There was the issue of whether he should leave room to breathe or not. He decided against it, but he covered his nostrils the very last thing that he did, writhing around in the bathtub because he had wrapped his arms in silk and could not move them. And then he felt the oxygen leave him like a lover, reluctantly saying farewell, promising to come back.

He was in a deep sleep.

He had never considered himself to be divisible by half, but it turned out that he was. By half by half by half. His organs, once content to be contiguous, loosened their border policies and enmeshed. The silk was his skin and not. New organs were forming, like ex-Soviet states after the fall. He had never counted his organs before but he was sure there was more of them now. Something cracked. It was the sarcophagus he had made himself of silk; to think that something so soft could still crack like ice.
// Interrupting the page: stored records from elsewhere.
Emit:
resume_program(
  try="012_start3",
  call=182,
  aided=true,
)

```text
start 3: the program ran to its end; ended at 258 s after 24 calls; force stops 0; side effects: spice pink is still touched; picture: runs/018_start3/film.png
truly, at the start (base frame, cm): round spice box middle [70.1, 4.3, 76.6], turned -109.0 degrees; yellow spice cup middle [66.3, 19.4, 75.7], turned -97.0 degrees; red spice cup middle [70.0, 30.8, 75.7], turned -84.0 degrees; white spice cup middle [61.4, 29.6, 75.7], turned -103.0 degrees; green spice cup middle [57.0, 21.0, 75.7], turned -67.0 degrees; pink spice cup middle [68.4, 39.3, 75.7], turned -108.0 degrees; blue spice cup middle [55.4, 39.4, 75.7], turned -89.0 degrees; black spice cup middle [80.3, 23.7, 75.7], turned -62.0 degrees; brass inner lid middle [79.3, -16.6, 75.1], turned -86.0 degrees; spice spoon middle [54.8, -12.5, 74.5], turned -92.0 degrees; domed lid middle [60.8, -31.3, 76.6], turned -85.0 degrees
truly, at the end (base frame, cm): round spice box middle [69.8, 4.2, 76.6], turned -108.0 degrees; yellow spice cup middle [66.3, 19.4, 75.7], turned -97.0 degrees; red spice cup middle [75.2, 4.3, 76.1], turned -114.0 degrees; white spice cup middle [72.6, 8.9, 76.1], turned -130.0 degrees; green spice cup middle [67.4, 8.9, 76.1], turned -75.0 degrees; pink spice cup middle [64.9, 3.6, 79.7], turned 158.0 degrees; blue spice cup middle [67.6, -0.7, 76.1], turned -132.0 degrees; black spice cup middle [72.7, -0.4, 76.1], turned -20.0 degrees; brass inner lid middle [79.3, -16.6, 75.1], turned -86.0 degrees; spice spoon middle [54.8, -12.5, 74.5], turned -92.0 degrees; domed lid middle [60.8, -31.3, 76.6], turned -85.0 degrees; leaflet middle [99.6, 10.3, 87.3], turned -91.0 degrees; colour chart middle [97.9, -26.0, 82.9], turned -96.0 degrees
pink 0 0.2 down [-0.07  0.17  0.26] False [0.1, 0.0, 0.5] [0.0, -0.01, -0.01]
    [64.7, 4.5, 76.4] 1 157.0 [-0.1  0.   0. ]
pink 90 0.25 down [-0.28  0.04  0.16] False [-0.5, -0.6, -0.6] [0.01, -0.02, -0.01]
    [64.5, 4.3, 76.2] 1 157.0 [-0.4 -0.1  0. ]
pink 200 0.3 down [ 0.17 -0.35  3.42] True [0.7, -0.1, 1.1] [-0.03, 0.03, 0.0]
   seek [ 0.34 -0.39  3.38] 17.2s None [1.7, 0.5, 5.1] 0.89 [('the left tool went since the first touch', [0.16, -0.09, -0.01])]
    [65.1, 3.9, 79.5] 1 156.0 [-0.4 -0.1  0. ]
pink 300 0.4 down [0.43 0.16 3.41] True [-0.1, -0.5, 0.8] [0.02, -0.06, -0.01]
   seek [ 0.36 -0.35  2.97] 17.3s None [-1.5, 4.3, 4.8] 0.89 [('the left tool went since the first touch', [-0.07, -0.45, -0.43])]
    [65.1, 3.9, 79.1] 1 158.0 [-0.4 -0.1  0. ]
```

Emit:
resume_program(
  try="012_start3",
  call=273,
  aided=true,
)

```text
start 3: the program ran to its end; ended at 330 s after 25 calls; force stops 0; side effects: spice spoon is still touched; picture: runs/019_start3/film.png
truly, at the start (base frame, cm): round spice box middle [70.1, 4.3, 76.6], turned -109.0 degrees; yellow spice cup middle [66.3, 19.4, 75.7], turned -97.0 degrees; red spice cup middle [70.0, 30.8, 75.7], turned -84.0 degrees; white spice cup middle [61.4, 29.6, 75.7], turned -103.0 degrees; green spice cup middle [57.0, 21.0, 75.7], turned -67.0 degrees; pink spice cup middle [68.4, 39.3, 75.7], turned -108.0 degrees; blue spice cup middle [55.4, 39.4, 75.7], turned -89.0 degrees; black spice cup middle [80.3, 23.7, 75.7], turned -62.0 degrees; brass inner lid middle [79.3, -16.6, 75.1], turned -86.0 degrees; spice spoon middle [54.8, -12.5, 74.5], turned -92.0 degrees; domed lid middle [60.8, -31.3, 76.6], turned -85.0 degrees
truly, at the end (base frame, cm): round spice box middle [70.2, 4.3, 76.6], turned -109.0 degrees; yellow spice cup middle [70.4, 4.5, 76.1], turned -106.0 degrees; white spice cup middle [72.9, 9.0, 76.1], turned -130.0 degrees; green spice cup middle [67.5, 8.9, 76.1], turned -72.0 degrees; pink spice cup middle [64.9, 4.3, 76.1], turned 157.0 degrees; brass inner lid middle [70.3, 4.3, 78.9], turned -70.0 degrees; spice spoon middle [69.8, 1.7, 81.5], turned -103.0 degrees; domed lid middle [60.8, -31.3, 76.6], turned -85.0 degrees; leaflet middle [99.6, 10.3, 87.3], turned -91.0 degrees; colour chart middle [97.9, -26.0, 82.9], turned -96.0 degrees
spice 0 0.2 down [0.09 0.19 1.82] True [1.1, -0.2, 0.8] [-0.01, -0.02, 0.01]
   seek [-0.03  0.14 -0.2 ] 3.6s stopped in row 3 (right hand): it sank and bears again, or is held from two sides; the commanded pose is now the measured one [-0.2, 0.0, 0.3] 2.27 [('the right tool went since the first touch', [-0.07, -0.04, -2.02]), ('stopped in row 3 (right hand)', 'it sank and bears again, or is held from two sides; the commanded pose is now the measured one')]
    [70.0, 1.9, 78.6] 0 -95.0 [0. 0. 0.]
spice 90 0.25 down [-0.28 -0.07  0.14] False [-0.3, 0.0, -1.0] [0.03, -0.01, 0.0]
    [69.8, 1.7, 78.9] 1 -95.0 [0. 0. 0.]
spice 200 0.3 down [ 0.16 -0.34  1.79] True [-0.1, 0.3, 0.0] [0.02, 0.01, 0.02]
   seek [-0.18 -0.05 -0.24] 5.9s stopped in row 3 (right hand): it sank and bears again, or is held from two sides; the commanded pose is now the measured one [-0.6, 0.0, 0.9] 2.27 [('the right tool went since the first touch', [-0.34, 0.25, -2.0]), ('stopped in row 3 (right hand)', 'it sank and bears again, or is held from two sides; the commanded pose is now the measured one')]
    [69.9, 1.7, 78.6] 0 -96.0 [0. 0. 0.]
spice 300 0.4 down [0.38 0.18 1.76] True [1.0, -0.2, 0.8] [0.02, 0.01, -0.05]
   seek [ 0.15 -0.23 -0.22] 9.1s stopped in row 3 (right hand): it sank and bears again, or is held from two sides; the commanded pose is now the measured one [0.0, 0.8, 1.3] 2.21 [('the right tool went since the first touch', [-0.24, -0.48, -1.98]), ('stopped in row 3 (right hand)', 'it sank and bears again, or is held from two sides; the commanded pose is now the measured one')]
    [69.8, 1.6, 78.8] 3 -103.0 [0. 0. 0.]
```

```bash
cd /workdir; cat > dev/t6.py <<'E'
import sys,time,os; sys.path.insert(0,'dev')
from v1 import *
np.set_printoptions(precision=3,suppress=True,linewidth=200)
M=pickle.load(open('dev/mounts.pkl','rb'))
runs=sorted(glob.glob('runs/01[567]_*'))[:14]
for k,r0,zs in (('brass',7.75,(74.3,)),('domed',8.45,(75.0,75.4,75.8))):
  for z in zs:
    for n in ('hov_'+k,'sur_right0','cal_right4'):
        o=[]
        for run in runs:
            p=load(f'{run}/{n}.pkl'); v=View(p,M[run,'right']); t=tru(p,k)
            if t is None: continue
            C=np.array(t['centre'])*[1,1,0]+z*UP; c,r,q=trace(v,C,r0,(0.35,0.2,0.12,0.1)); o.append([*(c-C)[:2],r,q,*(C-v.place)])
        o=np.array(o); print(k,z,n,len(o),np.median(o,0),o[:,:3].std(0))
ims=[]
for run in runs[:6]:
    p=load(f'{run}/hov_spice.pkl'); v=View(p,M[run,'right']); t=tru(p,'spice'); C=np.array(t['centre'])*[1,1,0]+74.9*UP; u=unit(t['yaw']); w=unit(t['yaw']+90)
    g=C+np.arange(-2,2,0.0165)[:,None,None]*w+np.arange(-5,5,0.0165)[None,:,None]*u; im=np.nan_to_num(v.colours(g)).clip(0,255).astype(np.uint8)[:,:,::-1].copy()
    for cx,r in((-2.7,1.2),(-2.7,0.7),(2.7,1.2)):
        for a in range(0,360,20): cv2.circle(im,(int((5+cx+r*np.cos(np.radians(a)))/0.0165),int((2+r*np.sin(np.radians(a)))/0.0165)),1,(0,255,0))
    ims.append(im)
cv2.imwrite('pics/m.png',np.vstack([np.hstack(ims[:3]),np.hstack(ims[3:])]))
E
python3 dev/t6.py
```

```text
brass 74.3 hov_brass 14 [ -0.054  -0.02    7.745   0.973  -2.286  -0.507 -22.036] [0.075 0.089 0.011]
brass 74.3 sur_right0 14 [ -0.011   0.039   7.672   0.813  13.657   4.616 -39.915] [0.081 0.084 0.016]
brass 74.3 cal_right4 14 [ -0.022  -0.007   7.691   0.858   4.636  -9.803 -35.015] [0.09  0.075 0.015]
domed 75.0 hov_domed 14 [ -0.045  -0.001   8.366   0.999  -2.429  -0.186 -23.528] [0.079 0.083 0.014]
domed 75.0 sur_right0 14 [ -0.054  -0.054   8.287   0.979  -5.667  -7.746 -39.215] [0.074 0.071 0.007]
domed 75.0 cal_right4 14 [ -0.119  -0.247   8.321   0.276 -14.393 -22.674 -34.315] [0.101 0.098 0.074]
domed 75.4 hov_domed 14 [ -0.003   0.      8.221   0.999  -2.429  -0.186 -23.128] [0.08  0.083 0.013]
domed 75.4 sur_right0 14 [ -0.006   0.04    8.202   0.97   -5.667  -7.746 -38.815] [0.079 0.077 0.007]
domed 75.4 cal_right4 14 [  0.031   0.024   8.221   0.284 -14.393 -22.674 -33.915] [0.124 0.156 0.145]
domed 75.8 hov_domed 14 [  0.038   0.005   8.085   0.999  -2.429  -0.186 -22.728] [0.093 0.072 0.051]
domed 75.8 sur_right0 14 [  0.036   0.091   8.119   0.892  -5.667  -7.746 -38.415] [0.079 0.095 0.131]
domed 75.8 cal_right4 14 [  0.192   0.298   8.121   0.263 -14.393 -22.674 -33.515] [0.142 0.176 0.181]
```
Brad realized that his life was divisible by half, and he had just heard the crack. The thought that had stopped him dead had actually killed him, and for a transitional period he had been dead. He looked at his wings in the too-small mirror of the bathroom, after wiping away the dust. There was a lot of dust to wipe away.

Interest

The men from the bank are here at the door, I let them in, it is freezing outside. There is so much snow that my view of their car must have been obscured for the entire street seemed empty.

They have been observing you, insomniac, they say. You’ve been racking up quite the sleep debt, they say. I don’t understand them.

I try to shake their hands, but they refuse politely.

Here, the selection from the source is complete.